Он рассказывал, что как-то раз приехали к нему москали, и вот они не знали, как пить чай в пакетиках. Липтон. Они осматривали эти пакетики, обнюхивали, и никак не могли придумать, для чего же те служат. Ну а он, такой скорый на придумки, вкрутил им, что это нужно взять в рот и запивать, глоточек за глоточком, крутым кипятком. И вот эти москали сидели, хлебали горячую воду, а из ртов у них свисали на ниточках картонки с надписью "Липтон". Или же, рассказывал, приехали к нему москали и увидели, что брюки у него со стрелочкой. И начали они страшно удивляться, это же как такое возможно, что только гляньте – поглядите, такое чудо, и начали щупать и проверять, нет ли там в средине проволочки. А я как-то спросил, почему это москали так часто к нему приезжают, раз он их так не любит, а парикмахер, чуточку подумав, что москали никогда не спрашивают, любит их кто-то или нет, а только берут и приезжают. Только что не было москаля – раз, и есть москаль. На это замечание расхохотались уже все, ожидающие в очереди на стрижку, сидящие на школьных стульчиках. За окном скрипел на выпирающих с улицы рельсах советский трамвай с рекламой пива "Черниговское" на ржавеющих бортах.

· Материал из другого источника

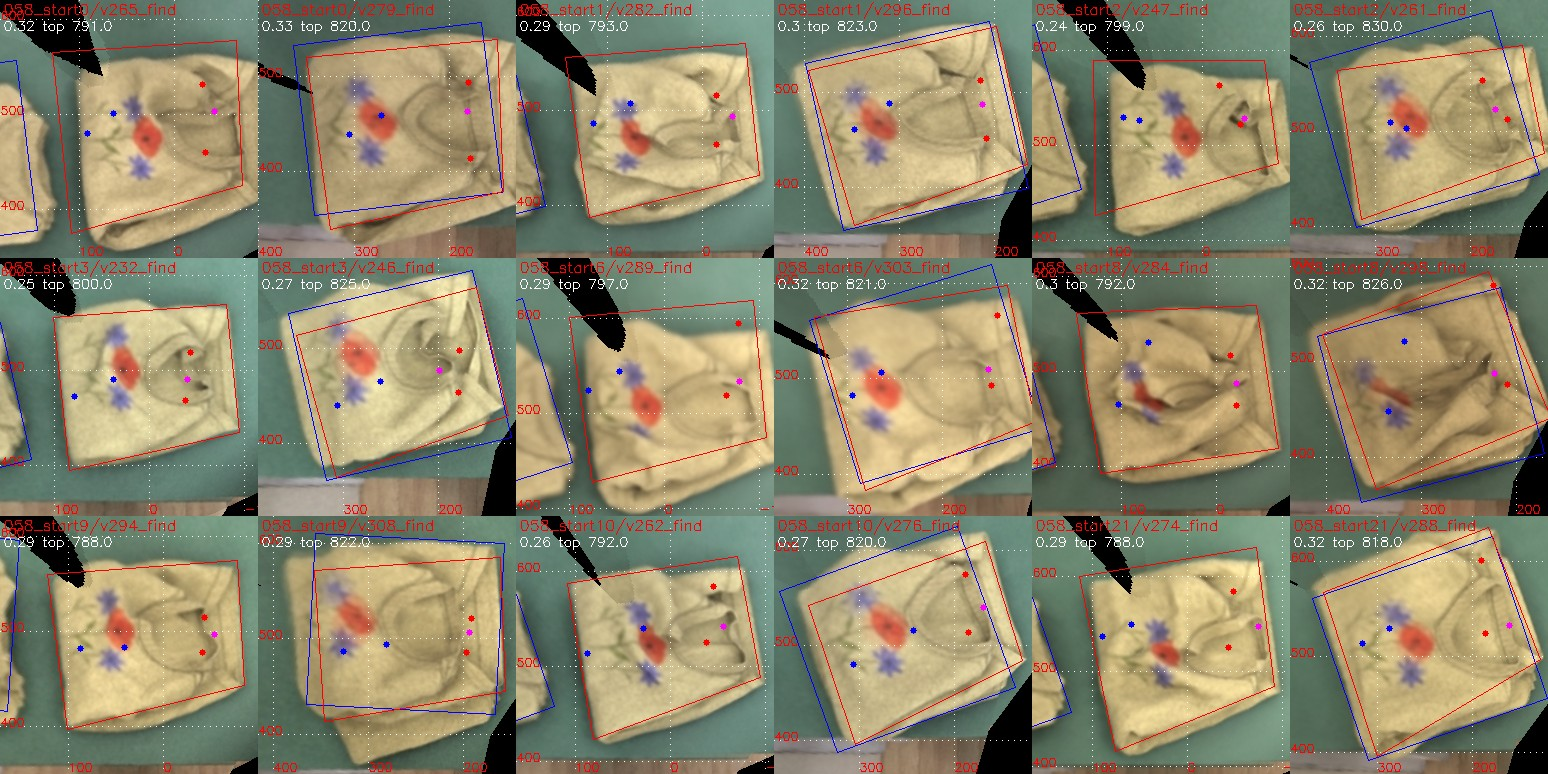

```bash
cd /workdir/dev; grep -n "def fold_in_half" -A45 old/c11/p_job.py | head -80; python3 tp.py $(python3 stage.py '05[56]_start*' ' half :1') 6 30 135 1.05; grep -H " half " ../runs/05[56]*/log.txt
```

Советскость вторглась во Львов эффектно, с гиком. На танках и с ППШ в руках, но на львовян это произвело впечатление. Понятное дело, что в те времена Львов был, в основном, польско-еврейским, но украинцы здесь тоже жили, тоже все это видели, и память украинцев об этом вторжении не слишком отличается от памяти поляков. В сумме это довольно-таки несложная память о нашествии варваров. Относительно недавно на львовском рынке по случаю годовщины входа советских войск была организована выставка фотографий. Из нее следовало, что закончилась эпоха шляп, котелков и хороших манер. Что пришел москаль, неуч в сапагах, и растоптал старую, тонкую львовскую культуру. Растоптал тонкостенный фарфор чашечек в кафе и хрустальные рюмки, в которых подавали наилучшие водки Бачевского. Что началась уравниловка вниз, проводимая незрелыми простаками. Собственно говоря: ментально беспризорными детьми. Все это полностью покрывается с воспоминаниями львовских поляков, из которых, похоже, наиболее известен текст Каролины Лянцкороньской. Графини.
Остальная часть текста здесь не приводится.